Расстались в Почечуйках возле заросшего пыльной кровавой бузиной кладбища, из которого, как пенек трухлявый, торчала облезлая, полуразвалившаяся колокольня. Акулина Тимофеевна вверх по берегу Киленки припустила, туда, за лесок незнакомый, молоденький, — к новым белым домам, к шуму жизненному.

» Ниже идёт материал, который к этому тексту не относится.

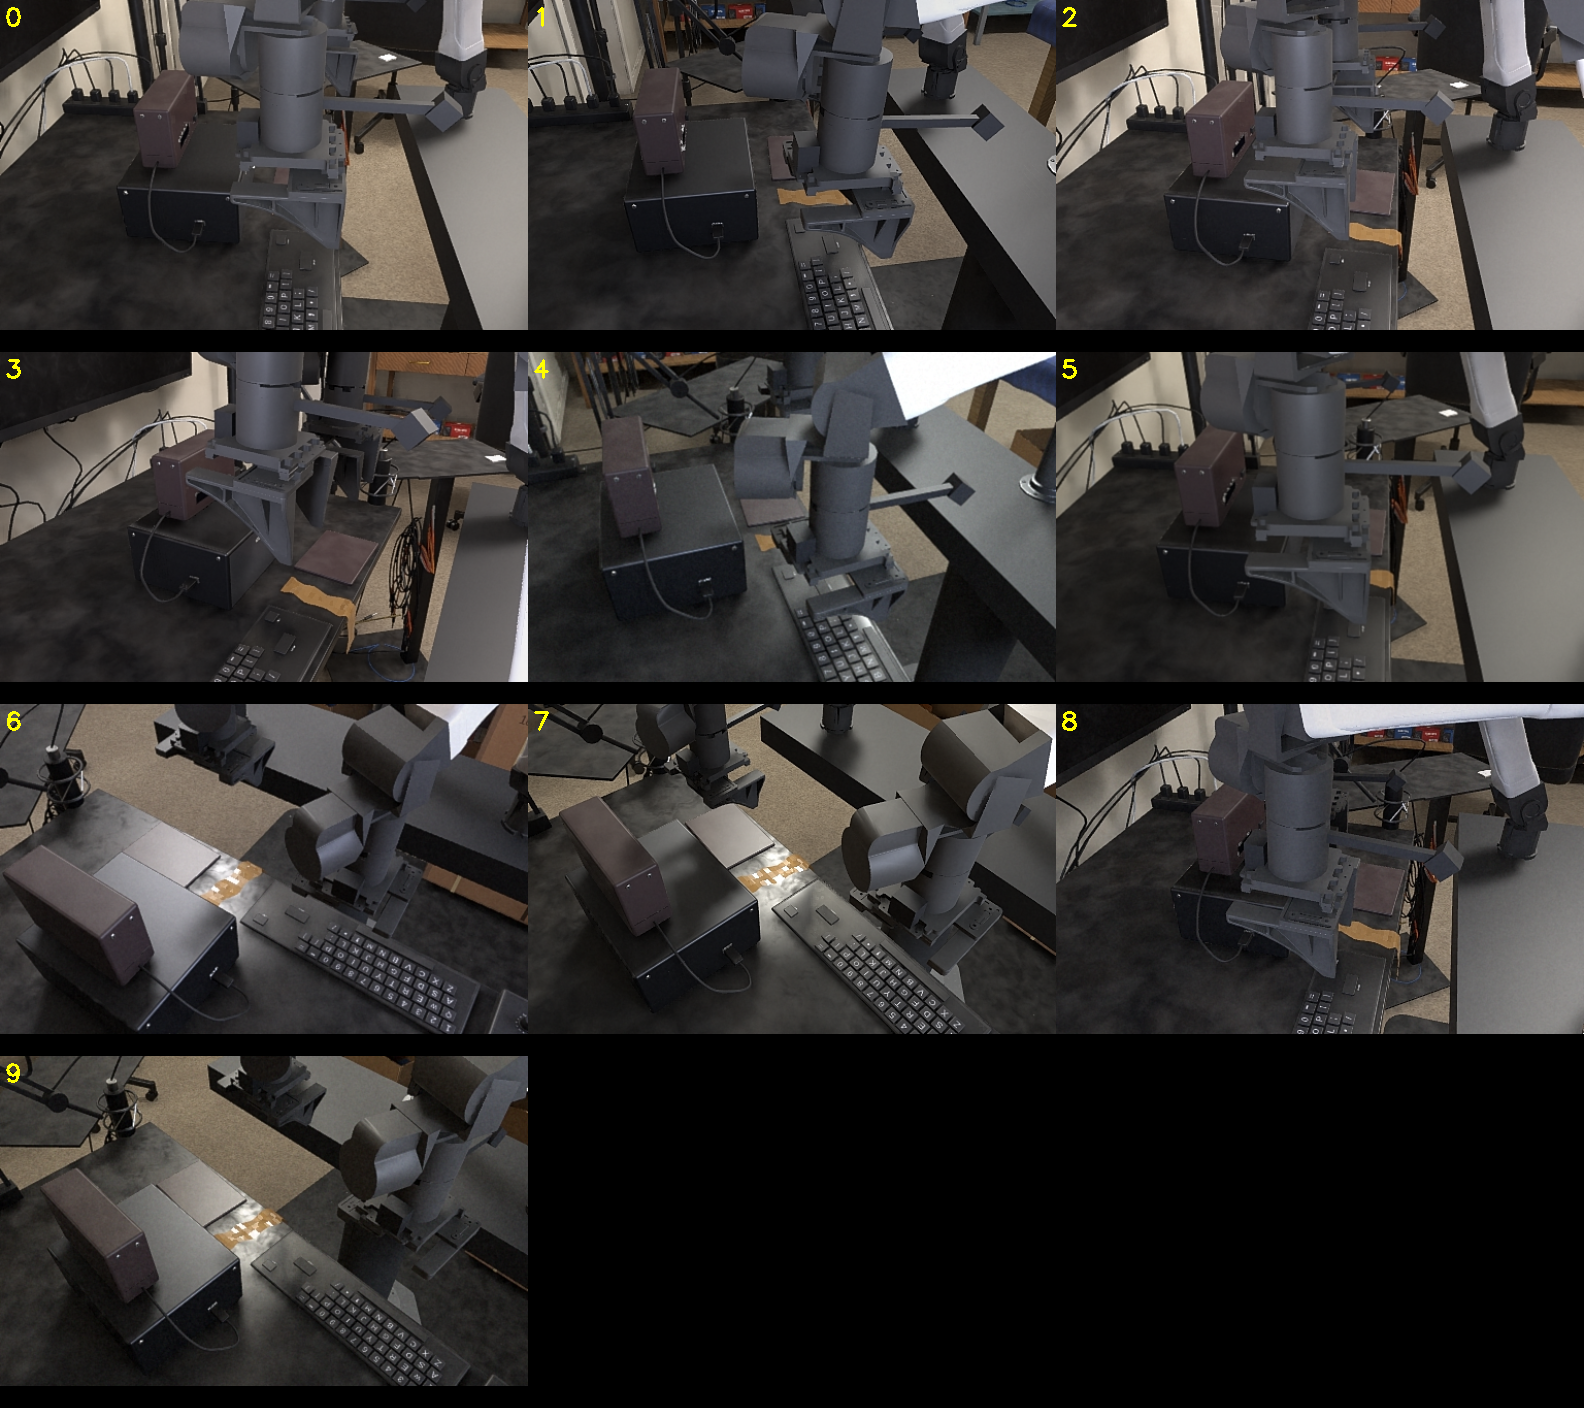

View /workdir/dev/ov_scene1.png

У Почечуева не было телевизора. Денежки, которые он не проедал на пельменях, уходили на импортную одежду, зато чаще, чем некоторые в его возрасте, посещал Иван Лукич кинематограф. Фильмы нравились ему остросюжетные, с детективной начинкой. Проглотит Почечуев такую возбуждающую пилюлю и вроде сам отчаянней, энергичней сделается и свои мускулы как бы выпуклее ощутит — в том числе и духовные. Но для самых сокровенных корешков души предпочитал Почечуев картины из сельской жизни смотреть. Благо за последние годы их одну за другой выпускали — по произведениям талантливых сценаристов-«деревенщиков». Смотрит такую ленту Иван Лукич, какие-нибудь «Печки-лавочки», и откровенно плачет, легкими, светлыми слезами исходит, наткнувшись на ласковый пейзаж с березкой и церковкой, на теплую ситуацию со старушечьими морщинами на завалинке избы, с босыми ребячьими пятками в луговых травах... Невозвратное детство, встреча с его отражением, — вот что волнует нас там, под уклоном, за горой жизни...
И вдруг Почечуев не в кино, а в натуральную, так сказать, величину ощутил себя в родном, далеком...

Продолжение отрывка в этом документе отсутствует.